Cesarr haftet nicht für die inhaltliche Richtigkeit oder Vollständigkeit KI-generierter Texte. Der Nutzer ist verpflichtet, generierte Inhalte vor der Veröffentlichung zu prüfen.
§ 11 Datenschutz
Es gelten ergänzend die Bestimmungen unserer Datenschutzerklärung. Verarbeitungsgrundlage für personenbezogene Daten im Rahmen der Vertragsabwicklung ist Art. 6 Abs. 1 lit. b DSGVO.
§ 12 Änderungen der AGB
Cesarr behält sich vor, diese AGB mit angemessener Vorankündigung (mindestens 30 Tage) zu ändern. Änderungen werden per E-Mail an die hinterlegte Adresse mitgeteilt. Widerspricht der Nutzer nicht innerhalb von 30 Tagen nach Zugang der Mitteilung, gelten die neuen AGB als akzeptiert. Auf diese Folge wird in der Änderungsmitteilung ausdrücklich hingewiesen.

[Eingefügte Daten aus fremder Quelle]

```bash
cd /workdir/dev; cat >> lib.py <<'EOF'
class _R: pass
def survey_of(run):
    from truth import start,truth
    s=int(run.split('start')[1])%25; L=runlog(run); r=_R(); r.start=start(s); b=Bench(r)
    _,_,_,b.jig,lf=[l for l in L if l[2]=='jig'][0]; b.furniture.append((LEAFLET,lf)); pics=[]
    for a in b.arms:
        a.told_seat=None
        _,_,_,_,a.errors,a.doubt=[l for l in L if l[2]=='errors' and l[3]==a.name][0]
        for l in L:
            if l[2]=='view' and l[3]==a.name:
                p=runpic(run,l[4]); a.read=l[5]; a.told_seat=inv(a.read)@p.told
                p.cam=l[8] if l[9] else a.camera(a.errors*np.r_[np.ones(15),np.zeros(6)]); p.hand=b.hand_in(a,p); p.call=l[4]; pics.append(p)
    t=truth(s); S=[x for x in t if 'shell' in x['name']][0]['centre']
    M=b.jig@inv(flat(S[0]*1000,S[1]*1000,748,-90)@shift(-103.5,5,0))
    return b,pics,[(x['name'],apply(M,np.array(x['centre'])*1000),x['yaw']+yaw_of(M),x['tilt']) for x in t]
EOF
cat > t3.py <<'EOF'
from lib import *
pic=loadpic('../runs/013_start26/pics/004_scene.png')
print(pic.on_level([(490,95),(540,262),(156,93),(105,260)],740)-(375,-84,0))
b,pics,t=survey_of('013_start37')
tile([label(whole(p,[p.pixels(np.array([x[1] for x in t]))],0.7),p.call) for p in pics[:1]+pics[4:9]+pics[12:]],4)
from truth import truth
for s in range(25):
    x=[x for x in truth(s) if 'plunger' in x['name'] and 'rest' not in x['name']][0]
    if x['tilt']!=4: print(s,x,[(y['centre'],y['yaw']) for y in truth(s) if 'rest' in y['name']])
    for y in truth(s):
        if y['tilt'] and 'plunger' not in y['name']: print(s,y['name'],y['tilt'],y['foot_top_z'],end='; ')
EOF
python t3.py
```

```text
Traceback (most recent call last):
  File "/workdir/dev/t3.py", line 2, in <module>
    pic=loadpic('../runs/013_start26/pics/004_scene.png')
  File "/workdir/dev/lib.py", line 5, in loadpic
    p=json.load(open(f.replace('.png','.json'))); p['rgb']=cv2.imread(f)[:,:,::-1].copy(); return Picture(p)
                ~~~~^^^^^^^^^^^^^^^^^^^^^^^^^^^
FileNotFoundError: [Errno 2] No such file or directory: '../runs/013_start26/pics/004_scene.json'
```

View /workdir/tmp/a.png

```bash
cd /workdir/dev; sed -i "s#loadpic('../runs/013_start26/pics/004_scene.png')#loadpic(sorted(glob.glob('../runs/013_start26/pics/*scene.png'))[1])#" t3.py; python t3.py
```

§ 13 Anwendbares Recht und Gerichtsstand
Es gilt österreichisches Recht unter Ausschluss des UN-Kaufrechts (CISG). Gerichtsstand für Streitigkeiten mit Unternehmern ist Salzburg, Österreich. Für Verbraucher mit Wohnsitz in der EU gilt ergänzend das zwingende Verbraucherschutzrecht ihres Wohnsitzstaates.
§ 14 Salvatorische Klausel
Sollten einzelne Bestimmungen dieser AGB unwirksam oder undurchführbar sein oder werden, so berührt dies die Wirksamkeit der übrigen Bestimmungen nicht. Die unwirksame Bestimmung wird durch eine wirksame ersetzt, die dem wirtschaftlichen Zweck der unwirksamen Bestimmung am nächsten kommt.